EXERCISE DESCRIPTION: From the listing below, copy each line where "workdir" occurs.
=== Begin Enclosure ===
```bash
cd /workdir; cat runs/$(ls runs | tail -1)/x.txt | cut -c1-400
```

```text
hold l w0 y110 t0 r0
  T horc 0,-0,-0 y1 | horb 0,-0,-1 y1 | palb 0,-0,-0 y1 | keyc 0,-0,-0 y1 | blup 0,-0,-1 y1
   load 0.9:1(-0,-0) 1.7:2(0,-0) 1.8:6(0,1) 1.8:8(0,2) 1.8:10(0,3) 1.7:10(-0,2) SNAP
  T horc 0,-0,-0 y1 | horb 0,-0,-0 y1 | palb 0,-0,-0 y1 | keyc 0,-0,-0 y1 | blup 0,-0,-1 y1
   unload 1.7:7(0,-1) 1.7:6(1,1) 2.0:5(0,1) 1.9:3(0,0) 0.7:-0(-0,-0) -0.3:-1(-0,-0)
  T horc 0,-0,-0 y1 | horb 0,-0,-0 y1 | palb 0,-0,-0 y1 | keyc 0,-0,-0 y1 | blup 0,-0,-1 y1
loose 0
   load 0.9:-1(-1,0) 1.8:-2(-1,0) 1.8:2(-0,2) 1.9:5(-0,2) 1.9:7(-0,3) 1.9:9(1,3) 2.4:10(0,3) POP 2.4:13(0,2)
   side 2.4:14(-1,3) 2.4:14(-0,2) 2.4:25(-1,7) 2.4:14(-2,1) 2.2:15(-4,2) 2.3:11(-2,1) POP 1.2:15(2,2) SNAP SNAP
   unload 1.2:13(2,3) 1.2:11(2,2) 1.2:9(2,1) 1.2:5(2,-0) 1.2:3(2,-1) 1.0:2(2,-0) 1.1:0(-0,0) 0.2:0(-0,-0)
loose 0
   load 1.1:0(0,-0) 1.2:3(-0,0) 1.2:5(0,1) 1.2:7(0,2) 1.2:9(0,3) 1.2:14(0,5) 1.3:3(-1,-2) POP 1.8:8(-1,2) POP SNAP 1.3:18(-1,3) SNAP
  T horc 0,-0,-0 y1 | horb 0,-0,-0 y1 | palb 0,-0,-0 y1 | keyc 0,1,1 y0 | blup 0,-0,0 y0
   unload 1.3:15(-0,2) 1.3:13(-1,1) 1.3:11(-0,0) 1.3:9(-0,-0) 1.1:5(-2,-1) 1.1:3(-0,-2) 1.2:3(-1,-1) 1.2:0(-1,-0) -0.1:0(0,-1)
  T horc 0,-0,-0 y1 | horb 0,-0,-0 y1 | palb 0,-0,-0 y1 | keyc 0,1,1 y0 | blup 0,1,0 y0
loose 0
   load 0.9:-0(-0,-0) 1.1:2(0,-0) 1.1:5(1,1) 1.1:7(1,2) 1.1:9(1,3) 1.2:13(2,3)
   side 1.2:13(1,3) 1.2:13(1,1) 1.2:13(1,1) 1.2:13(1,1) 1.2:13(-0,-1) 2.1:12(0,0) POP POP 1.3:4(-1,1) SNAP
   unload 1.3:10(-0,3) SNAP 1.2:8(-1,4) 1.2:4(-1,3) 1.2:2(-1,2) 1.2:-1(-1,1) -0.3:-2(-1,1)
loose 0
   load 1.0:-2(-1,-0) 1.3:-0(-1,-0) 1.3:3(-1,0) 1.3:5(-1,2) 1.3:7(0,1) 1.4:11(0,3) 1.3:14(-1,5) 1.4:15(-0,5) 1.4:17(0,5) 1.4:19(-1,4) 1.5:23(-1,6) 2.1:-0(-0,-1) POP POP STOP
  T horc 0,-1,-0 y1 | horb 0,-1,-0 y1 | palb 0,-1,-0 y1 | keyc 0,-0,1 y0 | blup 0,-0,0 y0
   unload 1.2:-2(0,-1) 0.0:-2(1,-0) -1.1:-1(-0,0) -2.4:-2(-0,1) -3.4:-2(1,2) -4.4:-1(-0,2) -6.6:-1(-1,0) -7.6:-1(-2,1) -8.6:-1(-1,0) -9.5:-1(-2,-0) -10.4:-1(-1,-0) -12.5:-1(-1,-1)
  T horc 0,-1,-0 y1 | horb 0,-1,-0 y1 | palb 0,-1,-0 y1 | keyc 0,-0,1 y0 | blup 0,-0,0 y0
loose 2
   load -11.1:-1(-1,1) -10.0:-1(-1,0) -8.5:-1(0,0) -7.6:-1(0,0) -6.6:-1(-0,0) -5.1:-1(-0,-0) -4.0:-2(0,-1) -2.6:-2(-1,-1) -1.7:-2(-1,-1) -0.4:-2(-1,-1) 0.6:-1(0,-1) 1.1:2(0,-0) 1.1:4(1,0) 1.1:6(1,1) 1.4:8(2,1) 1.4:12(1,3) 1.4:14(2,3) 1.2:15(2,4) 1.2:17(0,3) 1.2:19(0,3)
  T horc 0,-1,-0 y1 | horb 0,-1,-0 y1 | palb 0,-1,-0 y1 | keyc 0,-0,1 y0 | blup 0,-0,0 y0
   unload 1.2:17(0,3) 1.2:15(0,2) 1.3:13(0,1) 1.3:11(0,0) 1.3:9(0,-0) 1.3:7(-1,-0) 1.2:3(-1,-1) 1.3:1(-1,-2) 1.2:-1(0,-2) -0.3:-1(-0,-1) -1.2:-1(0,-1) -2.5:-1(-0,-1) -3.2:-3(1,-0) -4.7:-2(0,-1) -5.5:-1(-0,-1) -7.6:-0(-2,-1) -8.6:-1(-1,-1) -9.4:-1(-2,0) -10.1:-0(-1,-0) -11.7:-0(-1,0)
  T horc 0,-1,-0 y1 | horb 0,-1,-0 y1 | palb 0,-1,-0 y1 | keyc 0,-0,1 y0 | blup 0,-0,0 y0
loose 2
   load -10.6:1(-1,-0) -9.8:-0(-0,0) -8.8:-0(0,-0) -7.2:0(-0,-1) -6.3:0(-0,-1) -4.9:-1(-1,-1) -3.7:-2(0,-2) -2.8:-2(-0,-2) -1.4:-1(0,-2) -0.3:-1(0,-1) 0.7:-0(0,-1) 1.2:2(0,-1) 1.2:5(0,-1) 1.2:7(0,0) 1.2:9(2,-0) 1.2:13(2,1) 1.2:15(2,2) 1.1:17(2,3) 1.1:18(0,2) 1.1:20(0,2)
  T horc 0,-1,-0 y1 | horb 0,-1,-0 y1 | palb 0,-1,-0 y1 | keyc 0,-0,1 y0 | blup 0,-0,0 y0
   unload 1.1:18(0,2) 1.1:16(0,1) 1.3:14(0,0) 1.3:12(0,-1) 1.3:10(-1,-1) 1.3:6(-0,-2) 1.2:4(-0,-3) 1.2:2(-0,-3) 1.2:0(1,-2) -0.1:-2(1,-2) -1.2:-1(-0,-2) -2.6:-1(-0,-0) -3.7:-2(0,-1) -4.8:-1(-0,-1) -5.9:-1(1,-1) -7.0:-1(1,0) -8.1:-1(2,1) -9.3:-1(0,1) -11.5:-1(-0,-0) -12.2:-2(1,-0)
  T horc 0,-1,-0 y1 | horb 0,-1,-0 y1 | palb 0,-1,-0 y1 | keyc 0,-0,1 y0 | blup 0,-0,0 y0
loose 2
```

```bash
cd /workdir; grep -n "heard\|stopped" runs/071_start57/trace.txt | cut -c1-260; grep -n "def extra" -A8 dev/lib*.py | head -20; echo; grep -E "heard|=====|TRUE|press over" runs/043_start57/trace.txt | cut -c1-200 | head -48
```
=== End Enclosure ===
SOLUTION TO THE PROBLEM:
cd /workdir; cat runs/$(ls runs | tail -1)/x.txt | cut -c1-400
cd /workdir; grep -n "heard\|stopped" runs/071_start57/trace.txt | cut -c1-260; grep -n "def extra" -A8 dev/lib*.py | head -20; echo; grep -E "heard|=====|TRUE|press over" runs/043_start57/trace.txt | cut -c1-200 | head -48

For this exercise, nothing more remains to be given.